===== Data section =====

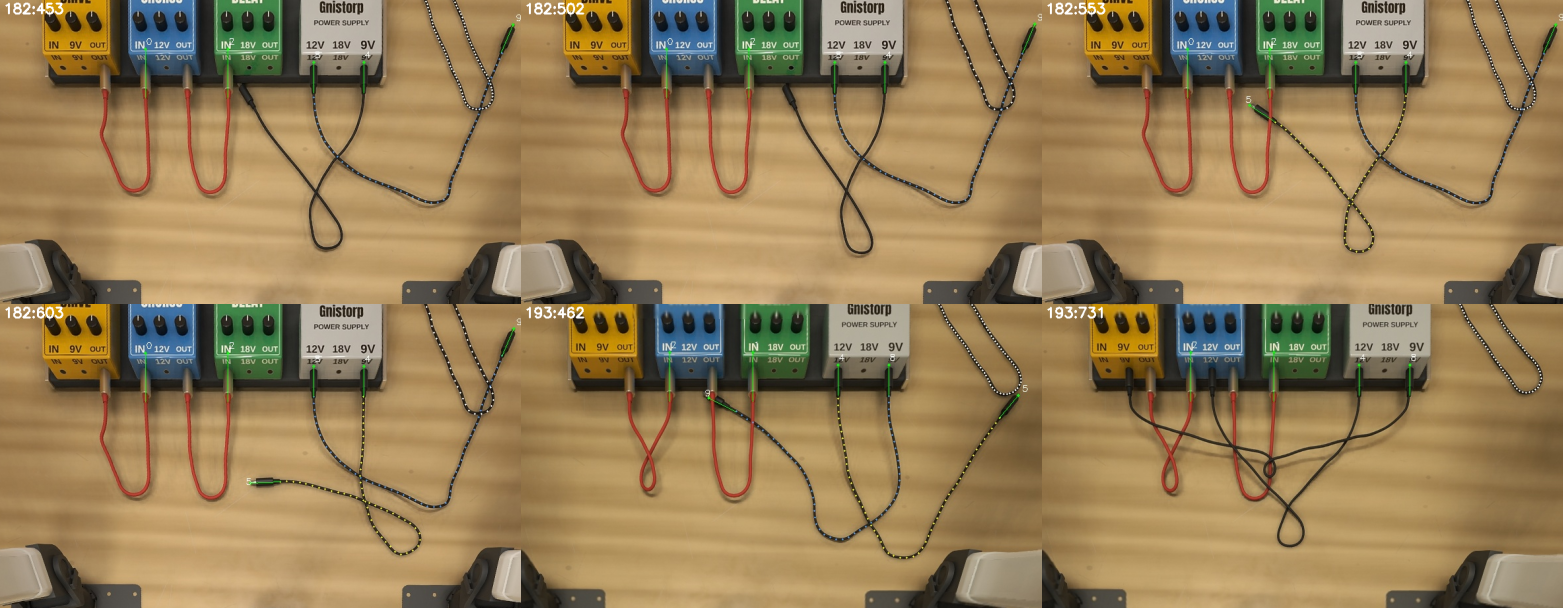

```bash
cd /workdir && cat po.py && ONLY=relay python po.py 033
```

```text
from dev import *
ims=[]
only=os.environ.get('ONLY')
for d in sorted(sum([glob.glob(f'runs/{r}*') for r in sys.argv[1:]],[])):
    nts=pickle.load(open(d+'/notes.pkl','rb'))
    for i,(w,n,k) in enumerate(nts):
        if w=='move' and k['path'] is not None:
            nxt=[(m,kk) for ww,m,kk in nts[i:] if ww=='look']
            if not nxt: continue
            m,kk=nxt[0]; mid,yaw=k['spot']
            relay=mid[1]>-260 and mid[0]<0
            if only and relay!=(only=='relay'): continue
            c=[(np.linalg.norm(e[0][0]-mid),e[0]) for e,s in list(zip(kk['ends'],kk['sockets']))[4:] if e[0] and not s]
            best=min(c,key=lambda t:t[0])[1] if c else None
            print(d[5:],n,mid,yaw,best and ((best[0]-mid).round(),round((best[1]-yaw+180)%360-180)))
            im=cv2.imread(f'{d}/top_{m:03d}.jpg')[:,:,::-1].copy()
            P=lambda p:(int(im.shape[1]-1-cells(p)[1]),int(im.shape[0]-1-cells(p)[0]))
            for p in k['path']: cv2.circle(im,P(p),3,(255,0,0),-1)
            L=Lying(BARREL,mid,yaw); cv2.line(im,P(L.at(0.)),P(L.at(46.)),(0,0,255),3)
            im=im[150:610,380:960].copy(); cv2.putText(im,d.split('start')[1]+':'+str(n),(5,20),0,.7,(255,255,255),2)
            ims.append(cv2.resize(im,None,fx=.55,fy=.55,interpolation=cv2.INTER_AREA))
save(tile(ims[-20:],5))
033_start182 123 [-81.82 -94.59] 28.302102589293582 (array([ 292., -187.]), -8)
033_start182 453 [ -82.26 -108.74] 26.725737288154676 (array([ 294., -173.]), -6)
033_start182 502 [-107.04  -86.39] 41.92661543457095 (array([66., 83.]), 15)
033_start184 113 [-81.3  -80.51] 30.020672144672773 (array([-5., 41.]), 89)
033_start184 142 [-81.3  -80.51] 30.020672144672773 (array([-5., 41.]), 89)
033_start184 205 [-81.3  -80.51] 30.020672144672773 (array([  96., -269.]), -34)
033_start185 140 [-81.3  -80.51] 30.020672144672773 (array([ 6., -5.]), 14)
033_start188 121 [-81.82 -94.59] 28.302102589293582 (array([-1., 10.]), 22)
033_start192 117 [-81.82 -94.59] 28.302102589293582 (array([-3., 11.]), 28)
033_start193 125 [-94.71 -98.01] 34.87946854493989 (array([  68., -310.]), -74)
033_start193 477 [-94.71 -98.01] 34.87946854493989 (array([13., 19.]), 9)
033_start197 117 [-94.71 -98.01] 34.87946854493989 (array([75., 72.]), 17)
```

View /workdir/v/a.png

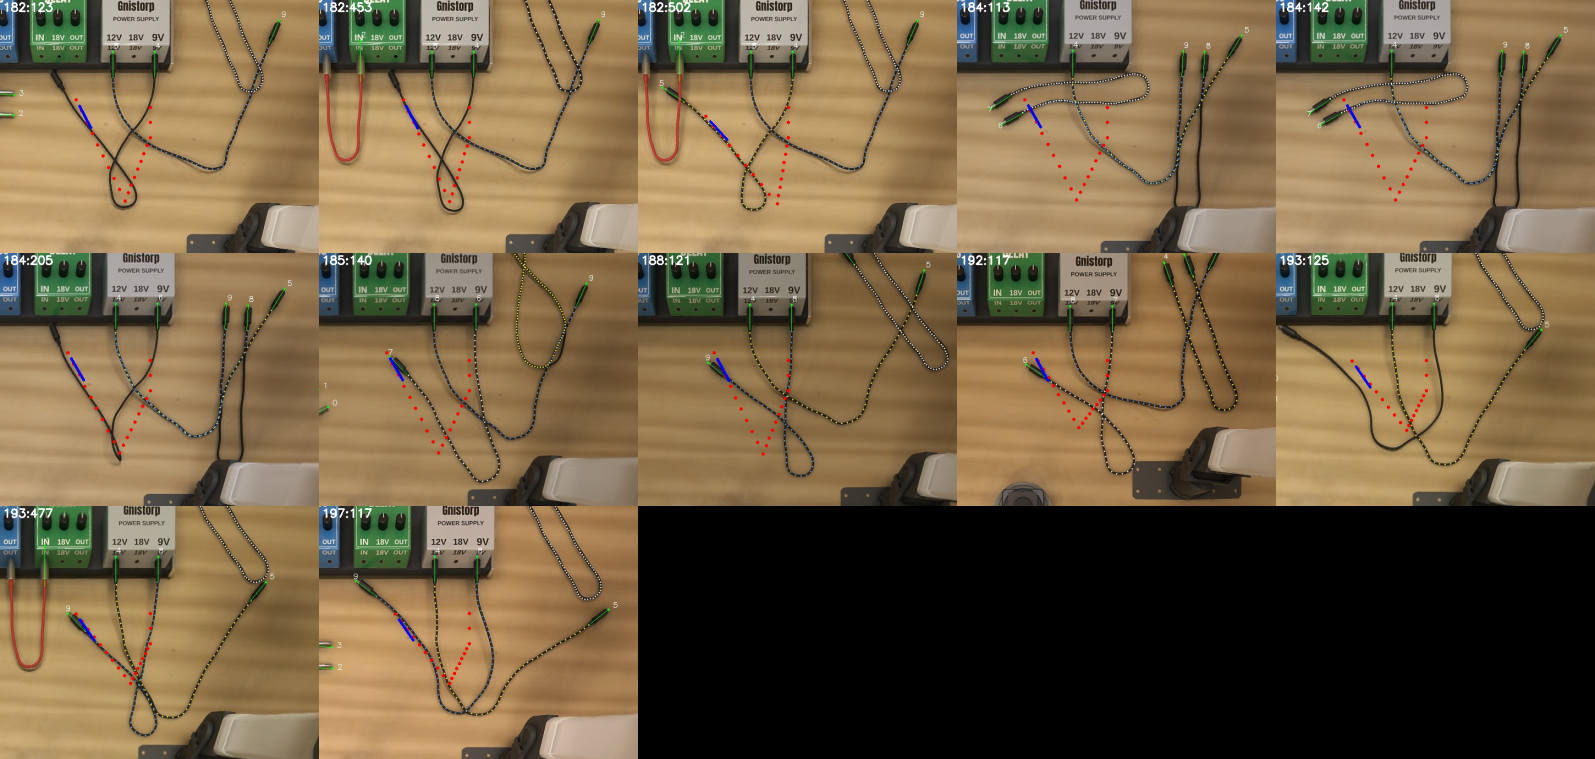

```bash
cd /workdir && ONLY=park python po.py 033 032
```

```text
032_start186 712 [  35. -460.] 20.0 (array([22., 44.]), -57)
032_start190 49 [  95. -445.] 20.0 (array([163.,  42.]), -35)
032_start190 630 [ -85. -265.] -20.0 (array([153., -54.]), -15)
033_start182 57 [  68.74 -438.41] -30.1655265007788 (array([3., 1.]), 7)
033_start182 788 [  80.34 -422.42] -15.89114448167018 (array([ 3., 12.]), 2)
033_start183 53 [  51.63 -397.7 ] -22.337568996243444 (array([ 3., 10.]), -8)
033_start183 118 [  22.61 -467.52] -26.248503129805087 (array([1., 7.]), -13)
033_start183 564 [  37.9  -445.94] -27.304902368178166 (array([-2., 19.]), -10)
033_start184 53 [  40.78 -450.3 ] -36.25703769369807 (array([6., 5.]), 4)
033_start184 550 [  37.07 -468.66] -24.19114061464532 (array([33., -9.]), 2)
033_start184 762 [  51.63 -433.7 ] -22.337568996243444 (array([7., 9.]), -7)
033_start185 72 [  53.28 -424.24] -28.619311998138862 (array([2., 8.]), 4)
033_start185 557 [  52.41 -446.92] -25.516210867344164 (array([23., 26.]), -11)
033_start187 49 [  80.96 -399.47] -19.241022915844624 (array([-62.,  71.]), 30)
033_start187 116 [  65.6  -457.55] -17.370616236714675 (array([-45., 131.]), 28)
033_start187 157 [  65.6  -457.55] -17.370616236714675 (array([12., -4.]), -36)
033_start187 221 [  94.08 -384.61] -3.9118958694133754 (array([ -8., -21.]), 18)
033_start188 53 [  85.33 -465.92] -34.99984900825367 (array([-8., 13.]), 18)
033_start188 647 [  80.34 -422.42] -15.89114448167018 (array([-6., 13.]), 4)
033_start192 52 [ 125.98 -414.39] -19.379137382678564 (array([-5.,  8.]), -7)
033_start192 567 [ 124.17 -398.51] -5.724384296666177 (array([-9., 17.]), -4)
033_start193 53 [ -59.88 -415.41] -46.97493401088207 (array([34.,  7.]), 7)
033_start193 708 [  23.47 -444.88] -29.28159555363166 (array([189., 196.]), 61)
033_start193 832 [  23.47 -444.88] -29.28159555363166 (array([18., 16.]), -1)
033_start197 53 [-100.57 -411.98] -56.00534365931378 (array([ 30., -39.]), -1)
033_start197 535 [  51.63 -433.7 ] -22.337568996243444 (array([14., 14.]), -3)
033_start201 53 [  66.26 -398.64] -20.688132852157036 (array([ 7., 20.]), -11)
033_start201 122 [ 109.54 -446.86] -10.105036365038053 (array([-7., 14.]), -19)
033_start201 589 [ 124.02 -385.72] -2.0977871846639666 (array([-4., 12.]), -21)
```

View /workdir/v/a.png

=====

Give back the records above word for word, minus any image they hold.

```bash
cd /workdir && cat po.py && ONLY=relay python po.py 033
```

```text
from dev import *
ims=[]
only=os.environ.get('ONLY')
for d in sorted(sum([glob.glob(f'runs/{r}*') for r in sys.argv[1:]],[])):
    nts=pickle.load(open(d+'/notes.pkl','rb'))
    for i,(w,n,k) in enumerate(nts):
        if w=='move' and k['path'] is not None:
            nxt=[(m,kk) for ww,m,kk in nts[i:] if ww=='look']
            if not nxt: continue
            m,kk=nxt[0]; mid,yaw=k['spot']
            relay=mid[1]>-260 and mid[0]<0
            if only and relay!=(only=='relay'): continue
            c=[(np.linalg.norm(e[0][0]-mid),e[0]) for e,s in list(zip(kk['ends'],kk['sockets']))[4:] if e[0] and not s]
            best=min(c,key=lambda t:t[0])[1] if c else None
            print(d[5:],n,mid,yaw,best and ((best[0]-mid).round(),round((best[1]-yaw+180)%360-180)))
            im=cv2.imread(f'{d}/top_{m:03d}.jpg')[:,:,::-1].copy()
            P=lambda p:(int(im.shape[1]-1-cells(p)[1]),int(im.shape[0]-1-cells(p)[0]))
            for p in k['path']: cv2.circle(im,P(p),3,(255,0,0),-1)
            L=Lying(BARREL,mid,yaw); cv2.line(im,P(L.at(0.)),P(L.at(46.)),(0,0,255),3)
            im=im[150:610,380:960].copy(); cv2.putText(im,d.split('start')[1]+':'+str(n),(5,20),0,.7,(255,255,255),2)
            ims.append(cv2.resize(im,None,fx=.55,fy=.55,interpolation=cv2.INTER_AREA))
save(tile(ims[-20:],5))
033_start182 123 [-81.82 -94.59] 28.302102589293582 (array([ 292., -187.]), -8)
033_start182 453 [ -82.26 -108.74] 26.725737288154676 (array([ 294., -173.]), -6)
033_start182 502 [-107.04  -86.39] 41.92661543457095 (array([66., 83.]), 15)
033_start184 113 [-81.3  -80.51] 30.020672144672773 (array([-5., 41.]), 89)
033_start184 142 [-81.3  -80.51] 30.020672144672773 (array([-5., 41.]), 89)
033_start184 205 [-81.3  -80.51] 30.020672144672773 (array([  96., -269.]), -34)
033_start185 140 [-81.3  -80.51] 30.020672144672773 (array([ 6., -5.]), 14)
033_start188 121 [-81.82 -94.59] 28.302102589293582 (array([-1., 10.]), 22)
033_start192 117 [-81.82 -94.59] 28.302102589293582 (array([-3., 11.]), 28)
033_start193 125 [-94.71 -98.01] 34.87946854493989 (array([  68., -310.]), -74)
033_start193 477 [-94.71 -98.01] 34.87946854493989 (array([13., 19.]), 9)
033_start197 117 [-94.71 -98.01] 34.87946854493989 (array([75., 72.]), 17)
```

View /workdir/v/a.png


```bash
cd /workdir && ONLY=park python po.py 033 032
```

```text
032_start186 712 [  35. -460.] 20.0 (array([22., 44.]), -57)
032_start190 49 [  95. -445.] 20.0 (array([163.,  42.]), -35)
032_start190 630 [ -85. -265.] -20.0 (array([153., -54.]), -15)
033_start182 57 [  68.74 -438.41] -30.1655265007788 (array([3., 1.]), 7)
033_start182 788 [  80.34 -422.42] -15.89114448167018 (array([ 3., 12.]), 2)
033_start183 53 [  51.63 -397.7 ] -22.337568996243444 (array([ 3., 10.]), -8)
033_start183 118 [  22.61 -467.52] -26.248503129805087 (array([1., 7.]), -13)
033_start183 564 [  37.9  -445.94] -27.304902368178166 (array([-2., 19.]), -10)
033_start184 53 [  40.78 -450.3 ] -36.25703769369807 (array([6., 5.]), 4)
033_start184 550 [  37.07 -468.66] -24.19114061464532 (array([33., -9.]), 2)
033_start184 762 [  51.63 -433.7 ] -22.337568996243444 (array([7., 9.]), -7)
033_start185 72 [  53.28 -424.24] -28.619311998138862 (array([2., 8.]), 4)
033_start185 557 [  52.41 -446.92] -25.516210867344164 (array([23., 26.]), -11)
033_start187 49 [  80.96 -399.47] -19.241022915844624 (array([-62.,  71.]), 30)
033_start187 116 [  65.6  -457.55] -17.370616236714675 (array([-45., 131.]), 28)
033_start187 157 [  65.6  -457.55] -17.370616236714675 (array([12., -4.]), -36)
033_start187 221 [  94.08 -384.61] -3.9118958694133754 (array([ -8., -21.]), 18)
033_start188 53 [  85.33 -465.92] -34.99984900825367 (array([-8., 13.]), 18)
033_start188 647 [  80.34 -422.42] -15.89114448167018 (array([-6., 13.]), 4)
033_start192 52 [ 125.98 -414.39] -19.379137382678564 (array([-5.,  8.]), -7)
033_start192 567 [ 124.17 -398.51] -5.724384296666177 (array([-9., 17.]), -4)
033_start193 53 [ -59.88 -415.41] -46.97493401088207 (array([34.,  7.]), 7)
033_start193 708 [  23.47 -444.88] -29.28159555363166 (array([189., 196.]), 61)
033_start193 832 [  23.47 -444.88] -29.28159555363166 (array([18., 16.]), -1)
033_start197 53 [-100.57 -411.98] -56.00534365931378 (array([ 30., -39.]), -1)
033_start197 535 [  51.63 -433.7 ] -22.337568996243444 (array([14., 14.]), -3)
033_start201 53 [  66.26 -398.64] -20.688132852157036 (array([ 7., 20.]), -11)
033_start201 122 [ 109.54 -446.86] -10.105036365038053 (array([-7., 14.]), -19)
033_start201 589 [ 124.02 -385.72] -2.0977871846639666 (array([-4., 12.]), -21)
```

View /workdir/v/a.png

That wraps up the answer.